We’ve covered a wide range of crate-engine companies in our popular Drivetrain Series, but they tend to favor Blue Oval blocks due to predominance of Cobra replicas in the kit market. Considering all the Corvette Grand Sports in this issue, and the fact that even a few original Cobras were Chevy-powered, we felt it was a good time to spotlight some LS offerings. Besides seeking to be more even-handed in our coverage, we also came across some unprecedented power levels available through Lingenfelter Performance Engineering, as noted in our March/April issue.

Not only that, Mike Copeland, Lingenfelter’s vice president and general manager, pointed out several advantages of using as LS engine instead of a Ford. But don’t assume he’s biased here, as he admits to using a number of Ford engines in personal projects, despite having worked previously at GM as project manager for one-off project cars (which included powering the Superformance Grand Sport featured elsewhere in this issue).        

Before digging into some of the advantages of LS power, especially from a packaging standpoint for various kit projects, we should review Lingenfelter’s LS lineup. For nearly 40 years, Lingenfelter has become well known for delivering prodigious engine outputs for high-end, street-driven cars, customizing 1,000-, 1,200- and 1,500-horsepower engines to customers’ exact specifications. What’s now different is that Lingenfelter is expanding its standard crate engine line with a powerful 900hp supercharged engine that’s an off-the-shelf, stocked product. (That’s in addition to the company’s other crate engines, starting with the naturally aspirated 550hp LS3, which is the most popular.)

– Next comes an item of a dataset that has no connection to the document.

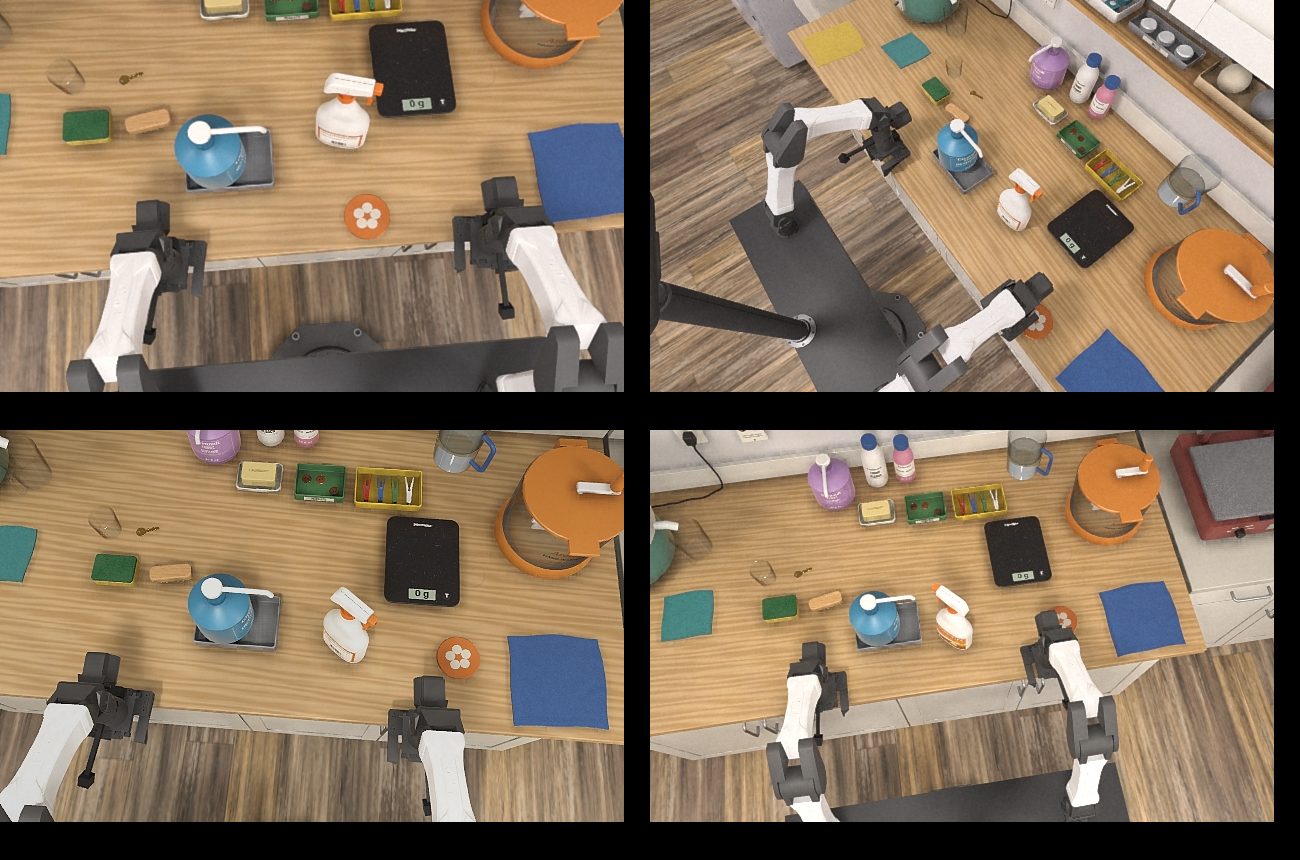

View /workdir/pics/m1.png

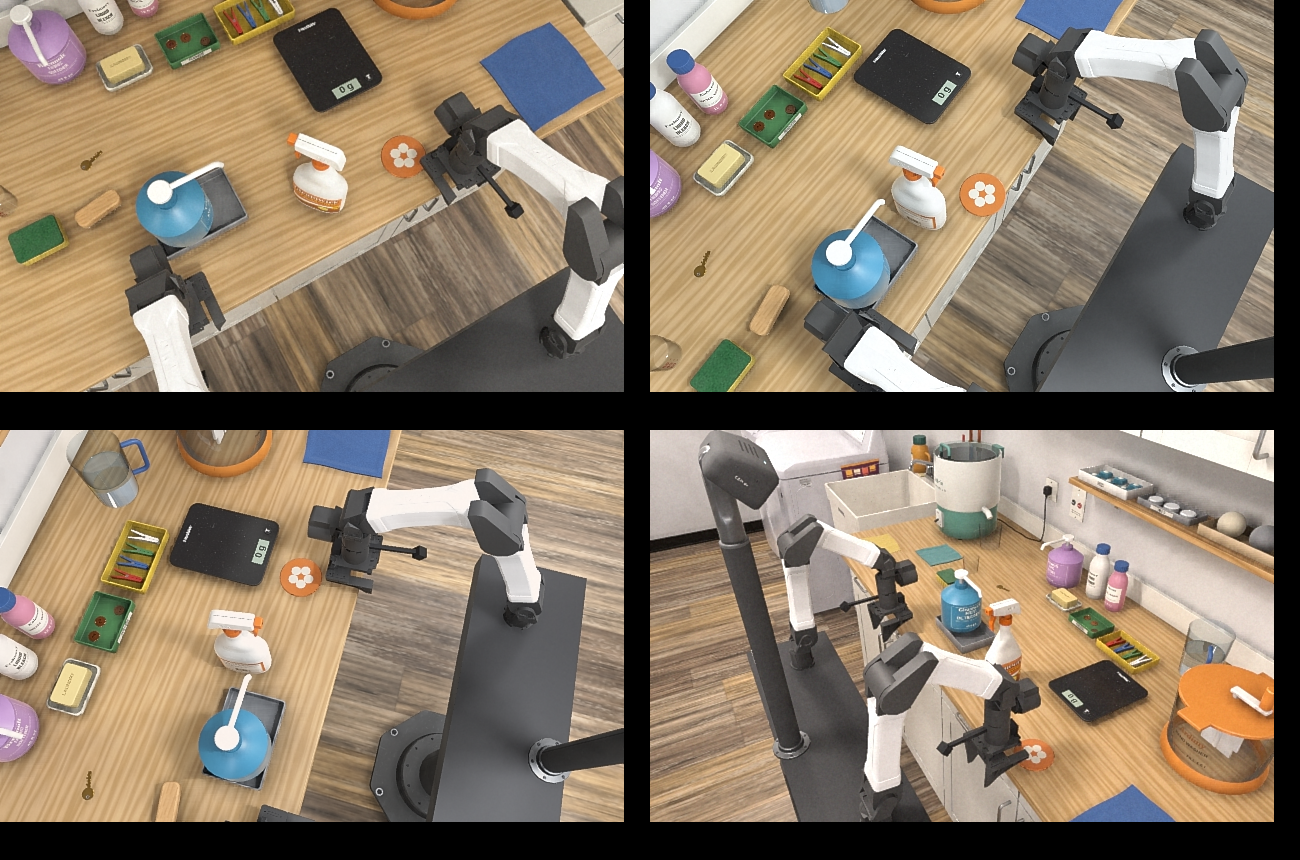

Prior to the release of the new engine, the upper limit of the company’s supercharged crate engine line topped out at 750 horses. “We have never before offered a crate engine combination with this much horsepower,” notes Copeland. “For this engine, we’ve used a 3.6L Kenne Bell Supercharger, which delivers much more horsepower potential for an engine that’s been engineered to reliably stand up to these power levels.” And this blower is capable of raising the bar even higher, to as much as 1000 horses. Talk about bragging rights!

Of course, not all kit projects need this sort of output, nor will the Kenne Bell blower fit in certain applications, due to the extra two inches of height, and rear-inlet throttle body, as Copeland points out. For smaller engine bays, the company offers a lower-profile Eaton TVS supercharger with a front-entrance throttle body, which is used on engines rated at less than 900 hp.

There’s another aspect to consider when selecting an engine for a project. As the power climbs into the stratosphere, along with boost levels (16 pounds on the 900hp mill) loads on the belt system increase as well. As Copeland points out, “There’s an accessory-drive challenge.” So a dual setup with an 8-rib belt is required on the Kenne Bell blower, requiring as much as two extra inches of room on the front end. Boost levels on the Eaton unit are much lower, in the six- to eight-pound range, so a single six-rib belt is sufficient.

Aside from these guidelines about packaging and accessory drives, what are some reasons to consider an LS over other offerings? “It’s hard to beat an LS enngine,” Copeland says. “It’s all-aluminum, lightweight with crazy power.” As mentioned above, he’s worked with a lot of Ford engines, so he’s not averse to them, but feels the 351W Ford relies on older technology. As for the newer Coyote, he acknowledges that it’s a good engine, but it’s wider than the LS. So all told, Lingenfelter’s LS crate engines provide some extra choices when deciding on the right engine for your project car.